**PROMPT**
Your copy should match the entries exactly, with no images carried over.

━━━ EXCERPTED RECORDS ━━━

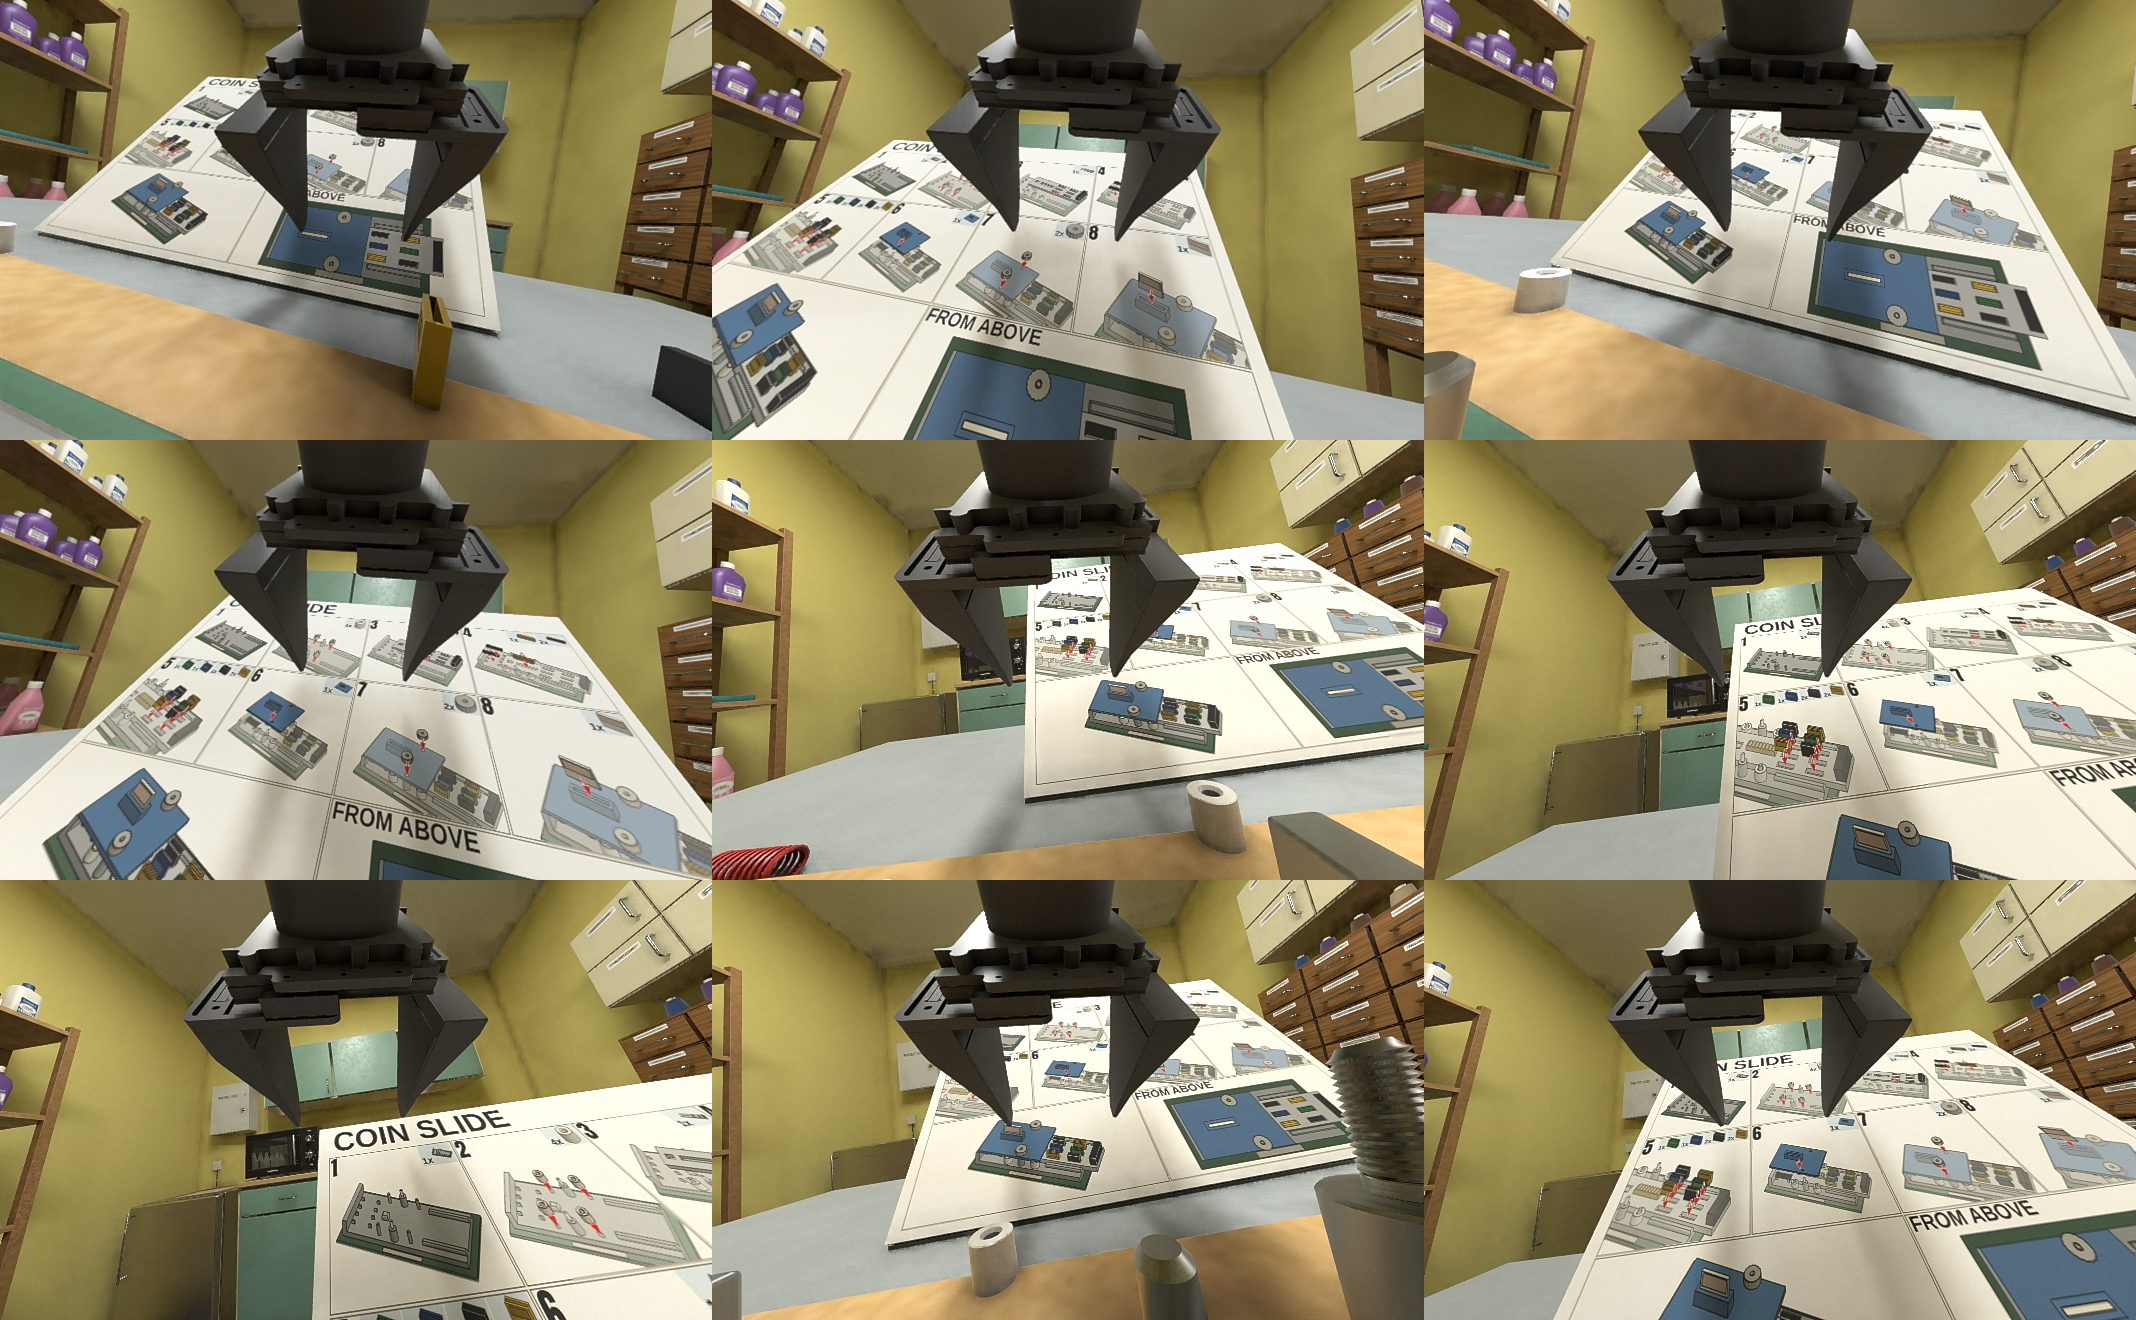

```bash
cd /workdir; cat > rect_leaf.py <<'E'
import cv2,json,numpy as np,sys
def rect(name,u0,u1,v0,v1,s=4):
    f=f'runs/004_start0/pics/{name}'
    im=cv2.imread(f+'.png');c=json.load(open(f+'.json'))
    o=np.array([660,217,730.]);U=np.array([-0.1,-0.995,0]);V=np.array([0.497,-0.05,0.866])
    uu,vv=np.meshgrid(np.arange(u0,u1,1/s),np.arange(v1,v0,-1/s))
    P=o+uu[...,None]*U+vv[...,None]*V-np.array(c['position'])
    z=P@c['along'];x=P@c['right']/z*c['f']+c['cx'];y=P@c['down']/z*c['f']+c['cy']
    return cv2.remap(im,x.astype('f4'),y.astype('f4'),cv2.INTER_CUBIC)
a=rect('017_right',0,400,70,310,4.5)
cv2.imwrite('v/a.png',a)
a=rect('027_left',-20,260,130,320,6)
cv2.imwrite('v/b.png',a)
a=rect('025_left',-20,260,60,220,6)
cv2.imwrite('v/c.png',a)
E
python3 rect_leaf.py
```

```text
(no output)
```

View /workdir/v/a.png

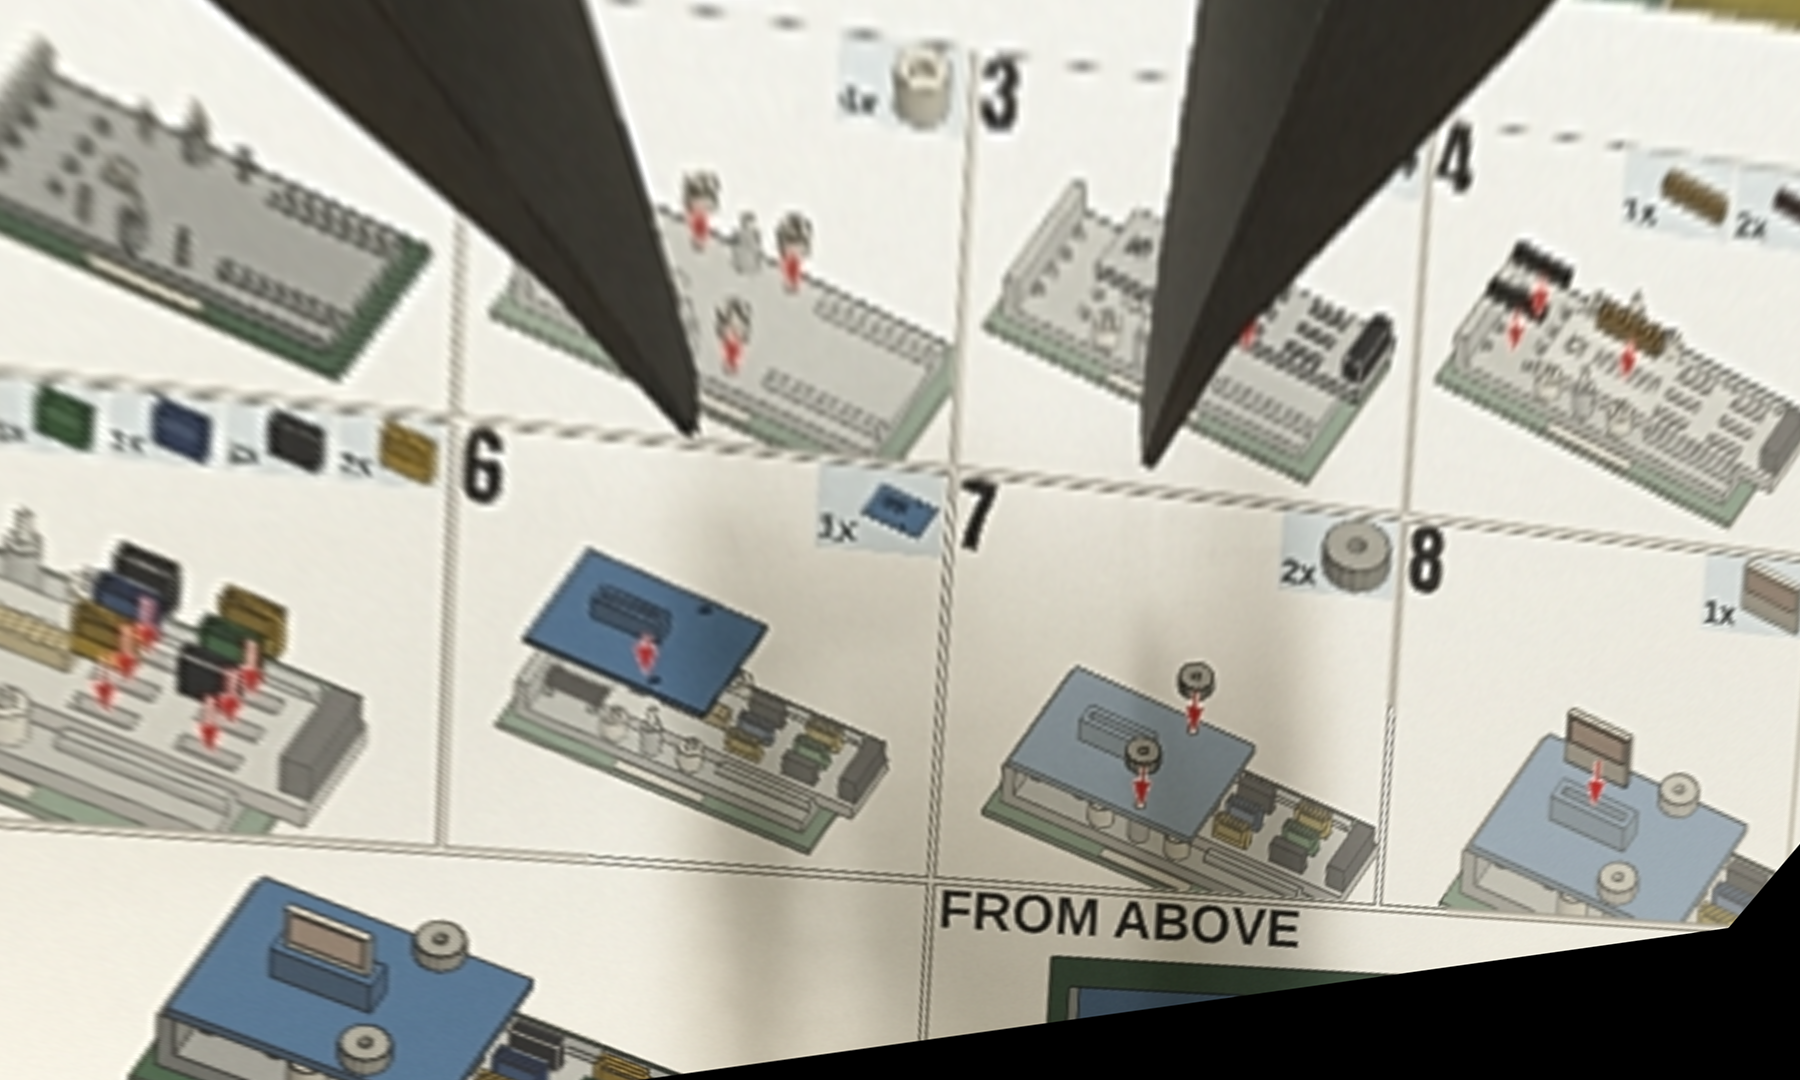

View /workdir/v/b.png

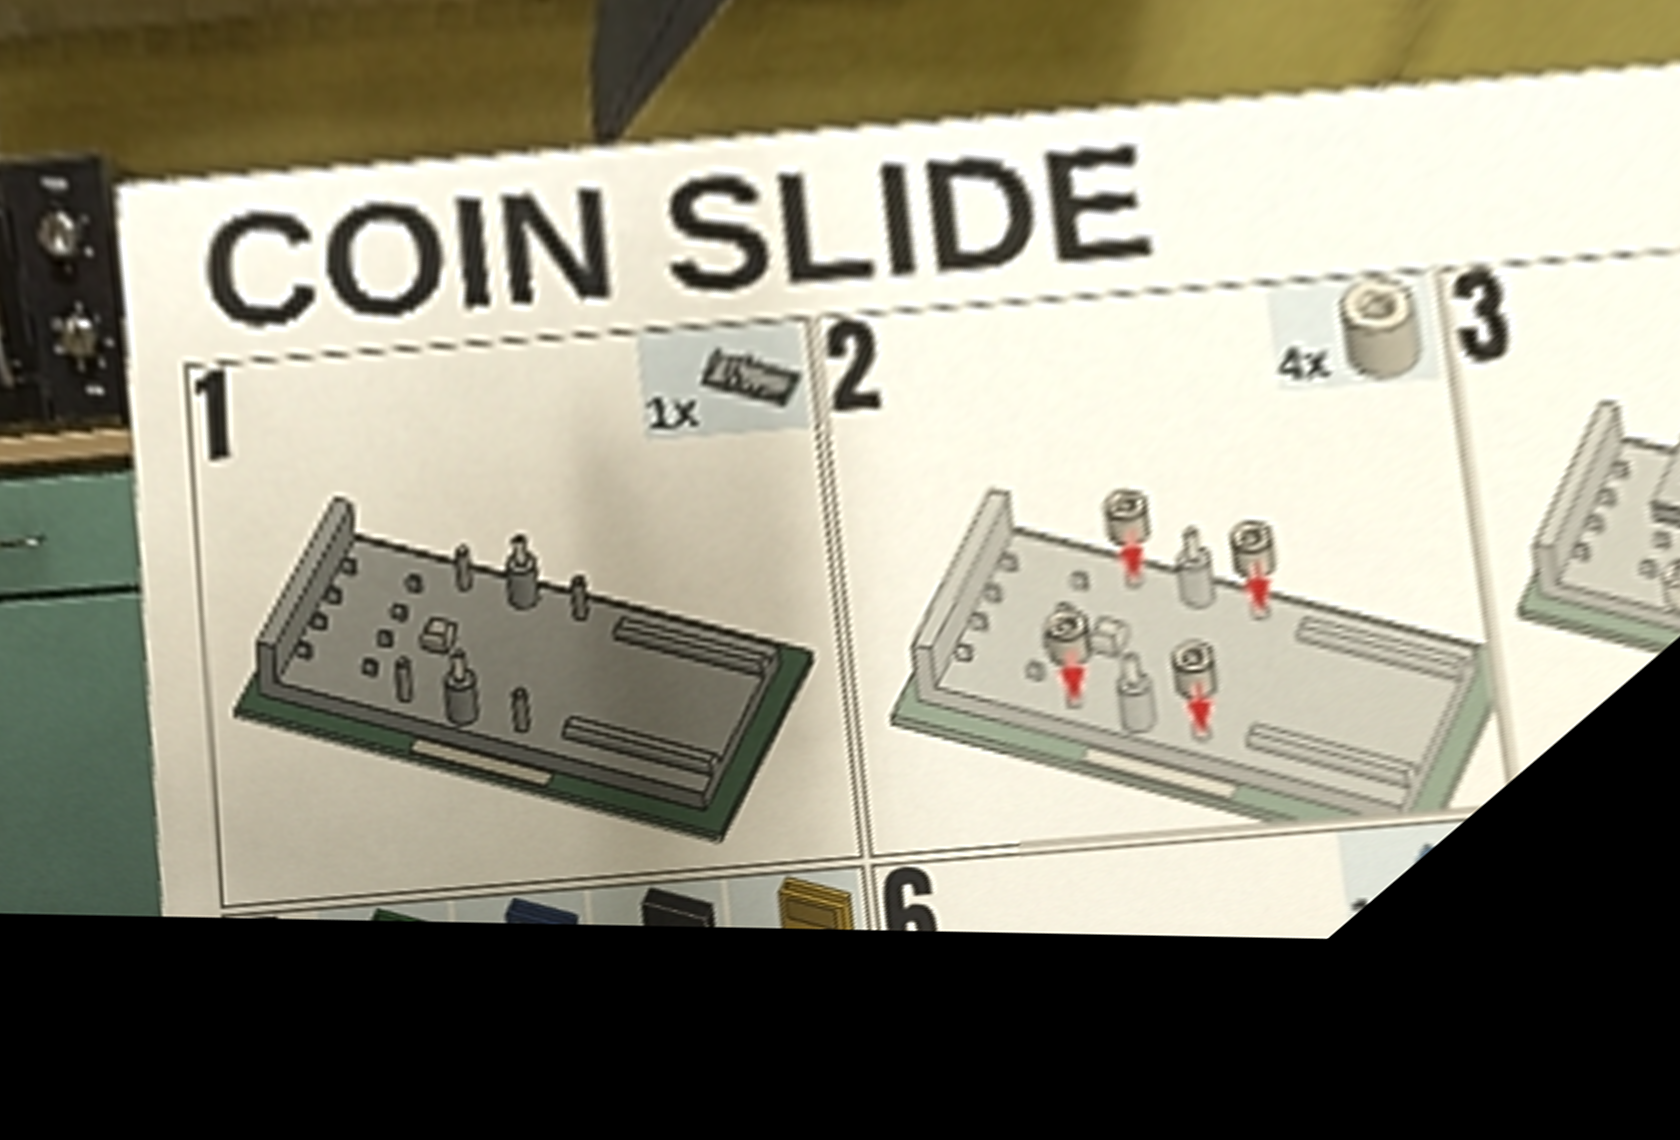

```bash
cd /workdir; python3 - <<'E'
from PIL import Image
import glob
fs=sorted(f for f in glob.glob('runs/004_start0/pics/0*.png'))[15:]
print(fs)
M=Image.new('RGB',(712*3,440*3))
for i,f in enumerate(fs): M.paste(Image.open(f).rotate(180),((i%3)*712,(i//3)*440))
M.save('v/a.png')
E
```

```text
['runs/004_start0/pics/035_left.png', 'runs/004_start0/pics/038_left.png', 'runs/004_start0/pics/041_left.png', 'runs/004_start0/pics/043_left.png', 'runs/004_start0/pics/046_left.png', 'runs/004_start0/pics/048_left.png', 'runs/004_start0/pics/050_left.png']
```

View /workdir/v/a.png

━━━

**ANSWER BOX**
```bash
cd /workdir; cat > rect_leaf.py <<'E'
import cv2,json,numpy as np,sys
def rect(name,u0,u1,v0,v1,s=4):
    f=f'runs/004_start0/pics/{name}'
    im=cv2.imread(f+'.png');c=json.load(open(f+'.json'))
    o=np.array([660,217,730.]);U=np.array([-0.1,-0.995,0]);V=np.array([0.497,-0.05,0.866])
    uu,vv=np.meshgrid(np.arange(u0,u1,1/s),np.arange(v1,v0,-1/s))
    P=o+uu[...,None]*U+vv[...,None]*V-np.array(c['position'])
    z=P@c['along'];x=P@c['right']/z*c['f']+c['cx'];y=P@c['down']/z*c['f']+c['cy']
    return cv2.remap(im,x.astype('f4'),y.astype('f4'),cv2.INTER_CUBIC)
a=rect('017_right',0,400,70,310,4.5)
cv2.imwrite('v/a.png',a)
a=rect('027_left',-20,260,130,320,6)
cv2.imwrite('v/b.png',a)
a=rect('025_left',-20,260,60,220,6)
cv2.imwrite('v/c.png',a)
E
python3 rect_leaf.py
```

```text
(no output)
```

View /workdir/v/a.png


View /workdir/v/b.png


```bash
cd /workdir; python3 - <<'E'
from PIL import Image
import glob
fs=sorted(f for f in glob.glob('runs/004_start0/pics/0*.png'))[15:]
print(fs)
M=Image.new('RGB',(712*3,440*3))
for i,f in enumerate(fs): M.paste(Image.open(f).rotate(180),((i%3)*712,(i//3)*440))
M.save('v/a.png')
E
```

```text
['runs/004_start0/pics/035_left.png', 'runs/004_start0/pics/038_left.png', 'runs/004_start0/pics/041_left.png', 'runs/004_start0/pics/043_left.png', 'runs/004_start0/pics/046_left.png', 'runs/004_start0/pics/048_left.png', 'runs/004_start0/pics/050_left.png']
```

View /workdir/v/a.png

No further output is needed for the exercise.